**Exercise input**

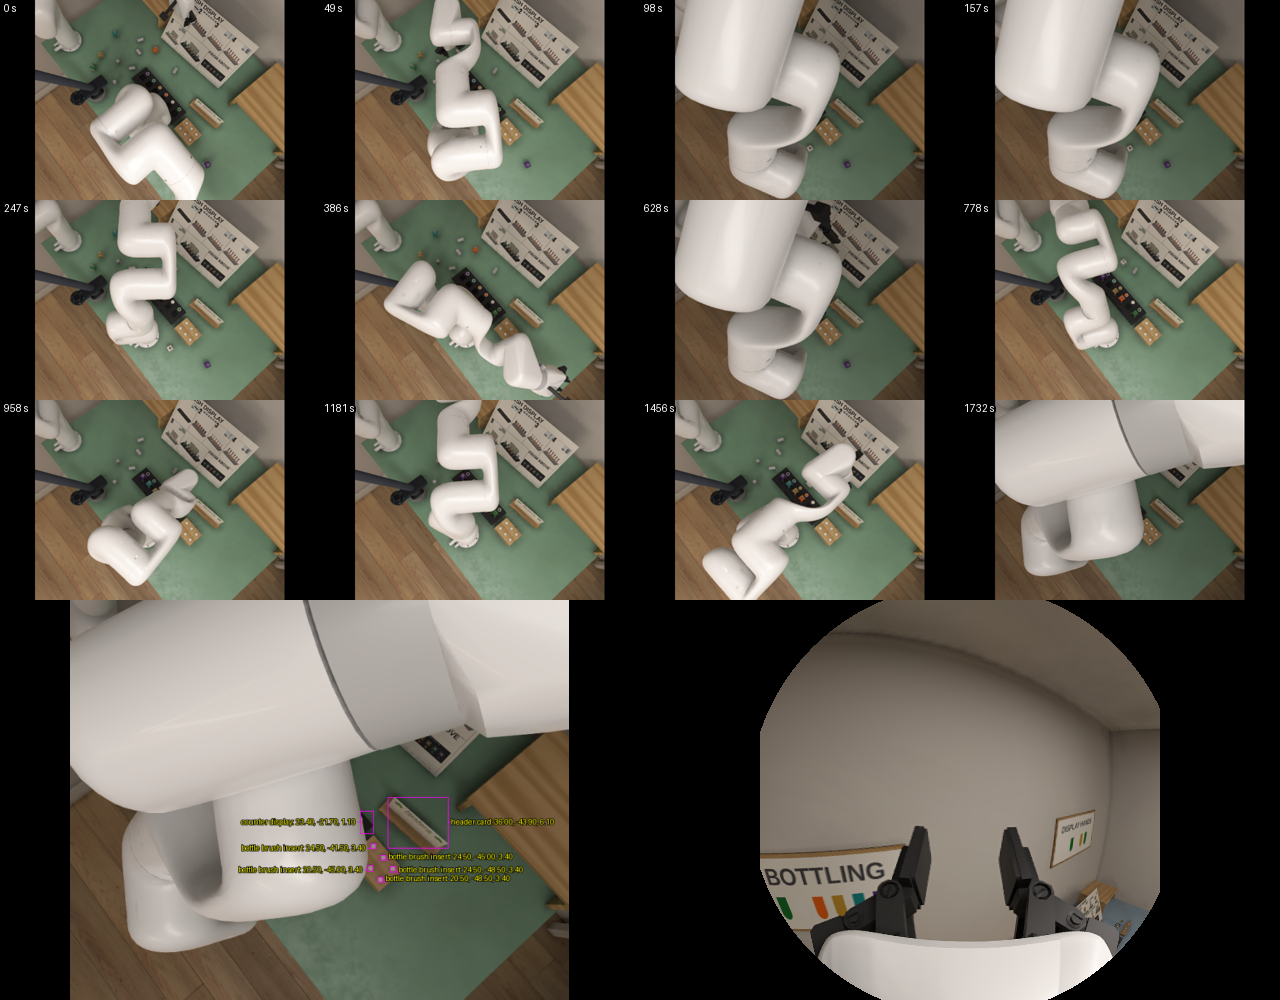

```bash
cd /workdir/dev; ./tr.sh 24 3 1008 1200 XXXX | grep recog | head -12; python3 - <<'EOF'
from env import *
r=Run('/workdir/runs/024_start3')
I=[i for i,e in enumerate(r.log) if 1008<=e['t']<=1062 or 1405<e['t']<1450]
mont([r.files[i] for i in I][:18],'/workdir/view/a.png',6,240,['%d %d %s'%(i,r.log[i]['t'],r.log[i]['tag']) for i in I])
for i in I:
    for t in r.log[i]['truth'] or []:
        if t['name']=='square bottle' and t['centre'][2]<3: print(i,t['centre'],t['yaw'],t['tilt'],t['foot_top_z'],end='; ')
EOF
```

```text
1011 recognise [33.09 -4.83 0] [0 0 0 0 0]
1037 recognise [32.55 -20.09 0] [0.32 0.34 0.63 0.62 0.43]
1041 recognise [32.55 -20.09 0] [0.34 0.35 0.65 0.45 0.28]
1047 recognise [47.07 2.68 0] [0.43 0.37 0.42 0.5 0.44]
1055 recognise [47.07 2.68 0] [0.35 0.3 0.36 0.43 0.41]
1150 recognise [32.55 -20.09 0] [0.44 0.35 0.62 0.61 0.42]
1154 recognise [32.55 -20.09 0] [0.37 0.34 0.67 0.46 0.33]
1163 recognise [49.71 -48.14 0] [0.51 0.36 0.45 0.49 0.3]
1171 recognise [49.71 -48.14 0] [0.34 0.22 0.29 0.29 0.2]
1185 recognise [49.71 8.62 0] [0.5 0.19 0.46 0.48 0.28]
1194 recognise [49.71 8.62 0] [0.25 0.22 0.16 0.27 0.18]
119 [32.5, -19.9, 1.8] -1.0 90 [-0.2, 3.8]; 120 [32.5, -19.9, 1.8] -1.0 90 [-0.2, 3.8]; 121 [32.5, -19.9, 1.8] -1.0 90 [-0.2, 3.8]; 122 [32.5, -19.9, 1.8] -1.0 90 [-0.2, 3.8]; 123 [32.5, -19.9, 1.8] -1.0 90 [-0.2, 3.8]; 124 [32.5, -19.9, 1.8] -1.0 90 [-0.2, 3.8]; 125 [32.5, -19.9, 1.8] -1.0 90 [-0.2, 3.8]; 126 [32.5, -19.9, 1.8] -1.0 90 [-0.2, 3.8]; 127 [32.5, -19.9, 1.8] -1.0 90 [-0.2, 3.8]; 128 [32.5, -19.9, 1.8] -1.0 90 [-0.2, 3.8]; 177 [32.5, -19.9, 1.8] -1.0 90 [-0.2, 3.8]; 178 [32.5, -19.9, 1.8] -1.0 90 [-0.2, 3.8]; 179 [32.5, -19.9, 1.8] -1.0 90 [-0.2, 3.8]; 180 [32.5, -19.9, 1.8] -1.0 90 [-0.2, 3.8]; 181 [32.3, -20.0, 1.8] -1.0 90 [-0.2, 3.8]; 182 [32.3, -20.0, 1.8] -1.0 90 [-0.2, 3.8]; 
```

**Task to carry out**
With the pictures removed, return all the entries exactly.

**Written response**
```bash
cd /workdir/dev; ./tr.sh 24 3 1008 1200 XXXX | grep recog | head -12; python3 - <<'EOF'
from env import *
r=Run('/workdir/runs/024_start3')
I=[i for i,e in enumerate(r.log) if 1008<=e['t']<=1062 or 1405<e['t']<1450]
mont([r.files[i] for i in I][:18],'/workdir/view/a.png',6,240,['%d %d %s'%(i,r.log[i]['t'],r.log[i]['tag']) for i in I])
for i in I:
    for t in r.log[i]['truth'] or []:
        if t['name']=='square bottle' and t['centre'][2]<3: print(i,t['centre'],t['yaw'],t['tilt'],t['foot_top_z'],end='; ')
EOF
```

```text
1011 recognise [33.09 -4.83 0] [0 0 0 0 0]
1037 recognise [32.55 -20.09 0] [0.32 0.34 0.63 0.62 0.43]
1041 recognise [32.55 -20.09 0] [0.34 0.35 0.65 0.45 0.28]
1047 recognise [47.07 2.68 0] [0.43 0.37 0.42 0.5 0.44]
1055 recognise [47.07 2.68 0] [0.35 0.3 0.36 0.43 0.41]
1150 recognise [32.55 -20.09 0] [0.44 0.35 0.62 0.61 0.42]
1154 recognise [32.55 -20.09 0] [0.37 0.34 0.67 0.46 0.33]
1163 recognise [49.71 -48.14 0] [0.51 0.36 0.45 0.49 0.3]
1171 recognise [49.71 -48.14 0] [0.34 0.22 0.29 0.29 0.2]
1185 recognise [49.71 8.62 0] [0.5 0.19 0.46 0.48 0.28]
1194 recognise [49.71 8.62 0] [0.25 0.22 0.16 0.27 0.18]
119 [32.5, -19.9, 1.8] -1.0 90 [-0.2, 3.8]; 120 [32.5, -19.9, 1.8] -1.0 90 [-0.2, 3.8]; 121 [32.5, -19.9, 1.8] -1.0 90 [-0.2, 3.8]; 122 [32.5, -19.9, 1.8] -1.0 90 [-0.2, 3.8]; 123 [32.5, -19.9, 1.8] -1.0 90 [-0.2, 3.8]; 124 [32.5, -19.9, 1.8] -1.0 90 [-0.2, 3.8]; 125 [32.5, -19.9, 1.8] -1.0 90 [-0.2, 3.8]; 126 [32.5, -19.9, 1.8] -1.0 90 [-0.2, 3.8]; 127 [32.5, -19.9, 1.8] -1.0 90 [-0.2, 3.8]; 128 [32.5, -19.9, 1.8] -1.0 90 [-0.2, 3.8]; 177 [32.5, -19.9, 1.8] -1.0 90 [-0.2, 3.8]; 178 [32.5, -19.9, 1.8] -1.0 90 [-0.2, 3.8]; 179 [32.5, -19.9, 1.8] -1.0 90 [-0.2, 3.8]; 180 [32.5, -19.9, 1.8] -1.0 90 [-0.2, 3.8]; 181 [32.3, -20.0, 1.8] -1.0 90 [-0.2, 3.8]; 182 [32.3, -20.0, 1.8] -1.0 90 [-0.2, 3.8]; 
```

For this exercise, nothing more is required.